Creature Comforts is a series of shorts made by Nick Park, the creator of Wallace and Grommit. It’s a claymation series in which interviews with average British folk are animated as though the interviewees are animals. It’s brilliantly funny, as droll explanations from hypochondriacs and circus performers seem much more real when coming from a dog or a duck. There’s probably something about the idea of the animals finally getting a say, too, that makes it work.
The really interesting thing about the series, to me, is that the animals don’t move. Well, their mouths move, and their heads, but they don’t walk around while being interviewed. So the animation is entirely focused on their heads, and occasional hand/paw/tail gestures.

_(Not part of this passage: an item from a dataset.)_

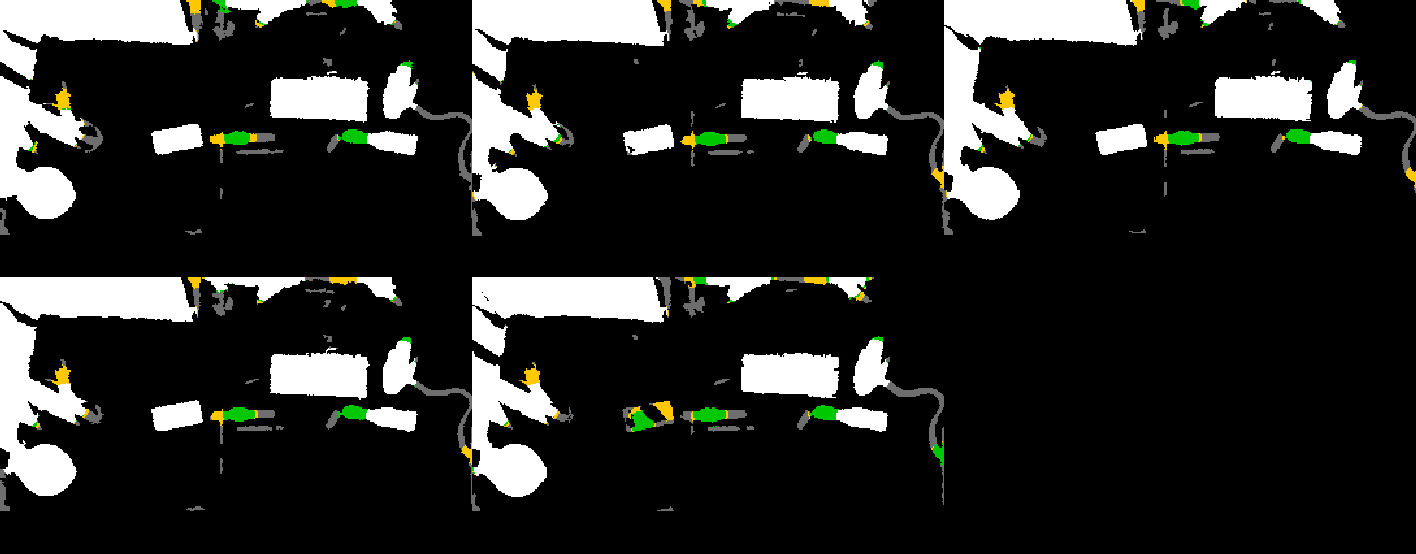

This is in violation of a major rule of animation, which says that animation should involve as much movement as possible. Animation is a visual lie, so the theory goes, so you have to keep fooling the eye with lots of fluid motion to distract the human brain from the fact that it’s not seeing real faces.
I haven’t believed this “rule” for some time, as you can probably tell from my tone. And Creature Comforts shows why: Movement is kept to an absolute minimum, and yet the characters are fully realized, highly expressive, and extremely funny.
Abstraction can be just as effective as realism.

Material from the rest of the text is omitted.